CPU affinity when running multiple nodes on a single host

Hi folks,

If running multiple Elasticsearch instances on a well resourced server (256GB RAM, 48 cores) , assuming the 'processors' count in elasticsearch.yml is set to a sensible value (max cores / number ES instances ) , is there a benefit to going further and also pinning the ES processes to specific CPUS (using CPUAffinity option in systemd unit file for example), or is it better to let the OS manage the thread scheduling?

Eg on a host running 3 instances, the processors count would be set to 16 for each host in the Elasticsearch config, ensuring each process only has access to a subset of CPU cores, but technically they can still share cores vs CPU pinning, where instance one is pinned to cores 0-7 , instance 2 pinned to cores 8-15 etc...

Any advice in this area would be appreciated, cheers.

I've not heard of any benchmarks in this area, and even if I had I suspect the answer would still depend on your specific setup and workload. Probably best to test this yourself.

No problem, thanks for the response. The official docs alluded to CPU pinning (see quote from the thread pool module doc below), but I haven't seen any further reference to specific implementation details, so I was wondering if I was missing any best practices in this area by not explicitly pinning instances to specific cores.
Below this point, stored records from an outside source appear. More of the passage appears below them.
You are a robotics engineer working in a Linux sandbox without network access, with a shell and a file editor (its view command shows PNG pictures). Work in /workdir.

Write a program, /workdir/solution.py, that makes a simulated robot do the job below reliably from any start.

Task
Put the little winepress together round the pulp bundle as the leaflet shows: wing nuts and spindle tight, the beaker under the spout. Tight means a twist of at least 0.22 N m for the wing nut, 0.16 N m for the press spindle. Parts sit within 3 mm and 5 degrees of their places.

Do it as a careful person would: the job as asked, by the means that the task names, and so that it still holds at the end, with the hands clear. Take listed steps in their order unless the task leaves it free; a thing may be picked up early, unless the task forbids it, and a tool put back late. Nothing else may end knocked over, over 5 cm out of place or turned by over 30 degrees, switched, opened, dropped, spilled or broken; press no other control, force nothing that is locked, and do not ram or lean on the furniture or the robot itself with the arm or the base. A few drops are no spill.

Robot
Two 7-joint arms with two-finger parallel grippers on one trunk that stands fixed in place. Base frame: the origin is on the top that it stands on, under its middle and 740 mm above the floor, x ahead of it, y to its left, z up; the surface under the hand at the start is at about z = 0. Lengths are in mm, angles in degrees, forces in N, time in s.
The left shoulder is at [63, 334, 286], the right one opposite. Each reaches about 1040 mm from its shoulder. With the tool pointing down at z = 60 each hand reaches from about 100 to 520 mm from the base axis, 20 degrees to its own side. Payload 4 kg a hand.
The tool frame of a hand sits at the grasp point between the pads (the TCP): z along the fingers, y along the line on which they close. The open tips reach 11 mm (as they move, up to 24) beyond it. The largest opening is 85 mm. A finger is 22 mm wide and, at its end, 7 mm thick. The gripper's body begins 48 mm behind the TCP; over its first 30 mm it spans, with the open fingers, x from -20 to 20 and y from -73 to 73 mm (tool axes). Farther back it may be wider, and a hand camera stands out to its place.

  1. If you are running multiple instances of Elasticsearch on the same host but want want Elasticsearch to size its thread pools as if it only has a fraction of the CPU, you should override the node.processors setting to the desired fraction, for example, if you’re running two instances of Elasticsearch on a 16-core machine, set node.processors to 8. Note that this is an expert-level use case and there’s a lot more involved than just setting the node.processors setting as there are other considerations like changing the number of garbage collector threads, pinning processes to cores, and so on.

Indeed, it's plausible that CPU pinning might have a performance benefit, but it's also plausible that the OS is clever enough to do that for you anyway, and there's a risk that overconstraining the thread scheduler leads to worse performance. "Expert-level" means it's too complicated to give much general guidance in this area and you're expected to investigate this yourself.